The Data Question Nobody Puts On The Invoice
There is a further dimension that rarely appears on a pricing page, and it concerns data. A business that runs its grooming, boarding, sitting, and walking through one suite is handing a single company an extraordinarily complete picture of its customers, their pets, their spending habits, and their loyalty. That aggregated view is enormously useful to the operator when it powers better scheduling and marketing. It is also enormously valuable to the vendor, and the terms under which that data can be used, exported, or reclaimed if a relationship ends are exactly the terms operators tend to skim. As the pet-care software landscape consolidates into a smaller number of suites, the question of who ultimately controls the operational data of a small business becomes less abstract, and it is a question worth asking before signing rather than after.
The Road Ahead
The Time To Pet acquisition will not change how any groomer works this week or this quarter, and that ordinariness is precisely why it matters.
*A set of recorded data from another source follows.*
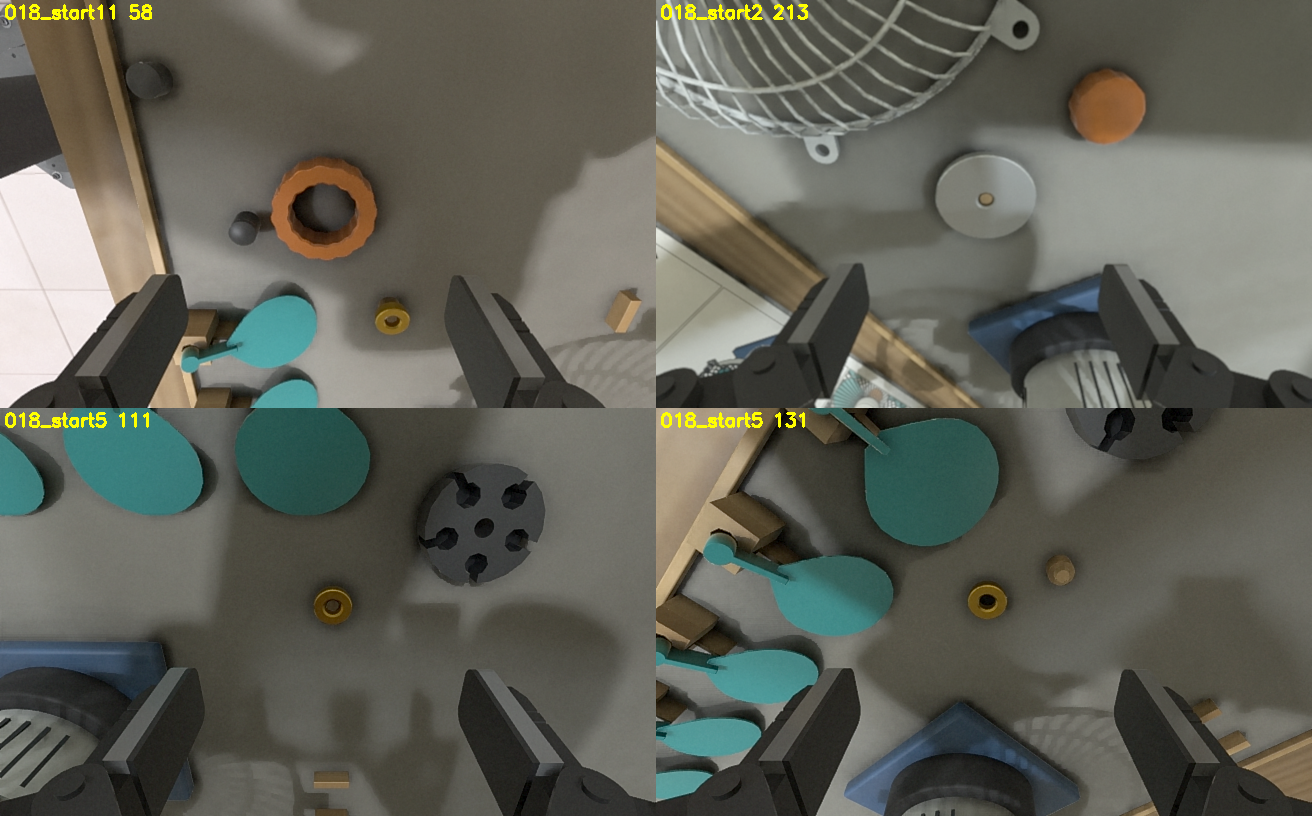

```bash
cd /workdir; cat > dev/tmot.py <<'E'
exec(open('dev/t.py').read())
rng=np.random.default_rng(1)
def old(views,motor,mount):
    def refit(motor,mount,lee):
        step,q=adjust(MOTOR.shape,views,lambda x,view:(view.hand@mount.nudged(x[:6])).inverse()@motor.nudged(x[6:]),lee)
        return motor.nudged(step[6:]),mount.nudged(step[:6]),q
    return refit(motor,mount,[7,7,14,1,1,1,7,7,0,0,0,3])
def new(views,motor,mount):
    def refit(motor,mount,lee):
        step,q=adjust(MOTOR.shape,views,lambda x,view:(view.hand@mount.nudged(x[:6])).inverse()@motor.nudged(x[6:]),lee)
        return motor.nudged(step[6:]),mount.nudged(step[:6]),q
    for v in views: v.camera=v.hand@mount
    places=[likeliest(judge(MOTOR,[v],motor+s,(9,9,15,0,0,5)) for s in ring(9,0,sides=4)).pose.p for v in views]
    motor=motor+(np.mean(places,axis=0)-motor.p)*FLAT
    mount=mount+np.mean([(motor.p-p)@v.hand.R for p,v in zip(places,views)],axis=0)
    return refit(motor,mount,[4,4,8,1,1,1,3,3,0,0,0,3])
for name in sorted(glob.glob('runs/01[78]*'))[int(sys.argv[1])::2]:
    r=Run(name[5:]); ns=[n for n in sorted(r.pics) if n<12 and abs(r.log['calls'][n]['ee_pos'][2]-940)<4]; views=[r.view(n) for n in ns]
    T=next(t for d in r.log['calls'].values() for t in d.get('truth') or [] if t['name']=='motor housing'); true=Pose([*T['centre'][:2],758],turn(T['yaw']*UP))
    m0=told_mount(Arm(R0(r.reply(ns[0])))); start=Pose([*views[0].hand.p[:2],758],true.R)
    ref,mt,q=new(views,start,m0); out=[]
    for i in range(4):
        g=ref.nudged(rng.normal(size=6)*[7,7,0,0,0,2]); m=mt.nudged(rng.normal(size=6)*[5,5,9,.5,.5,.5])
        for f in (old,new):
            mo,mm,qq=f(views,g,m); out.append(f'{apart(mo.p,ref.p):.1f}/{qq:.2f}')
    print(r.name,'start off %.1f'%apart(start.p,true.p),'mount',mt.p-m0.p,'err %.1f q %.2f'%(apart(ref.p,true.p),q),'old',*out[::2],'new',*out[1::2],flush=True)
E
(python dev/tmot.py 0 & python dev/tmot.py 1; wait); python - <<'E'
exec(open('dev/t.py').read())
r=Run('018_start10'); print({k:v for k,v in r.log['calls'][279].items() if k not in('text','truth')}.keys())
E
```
It is a marker on a trend line rather than a break in it, one more step in the steady gathering of pet-care software under private equity ownership and the integrated-payments strategy that ownership favors. DaySmart now stands as a company that can, in principle, follow a pet-care operator across grooming, daycare, sitting, and walking without ever handing that operator off to a competitor, and with LLR Partners and Parthenon Capital behind it, there is little reason to expect the appetite for adjacent acquisitions to slow.
What comes next is worth watching on two fronts. The first is whether the promised integration actually materializes into a suite that feels unified rather than a set of separately acquired products sharing a logo, because the difference between those outcomes determines whether operators get the convenience they were sold. The second is how pricing and support evolve once the deal recedes from memory and the ordinary pressures of a PE-owned portfolio reassert themselves. For groomers and multi-service operators, the practical lesson is neither alarm nor indifference but attention. The tools you build your business on are increasingly owned by firms whose incentives you should understand as clearly as you understand your own clippers. This deal is quiet now. The consolidation it belongs to is not slowing down, and the operators who read these moves early will be the ones setting their own terms while the reading is still easy.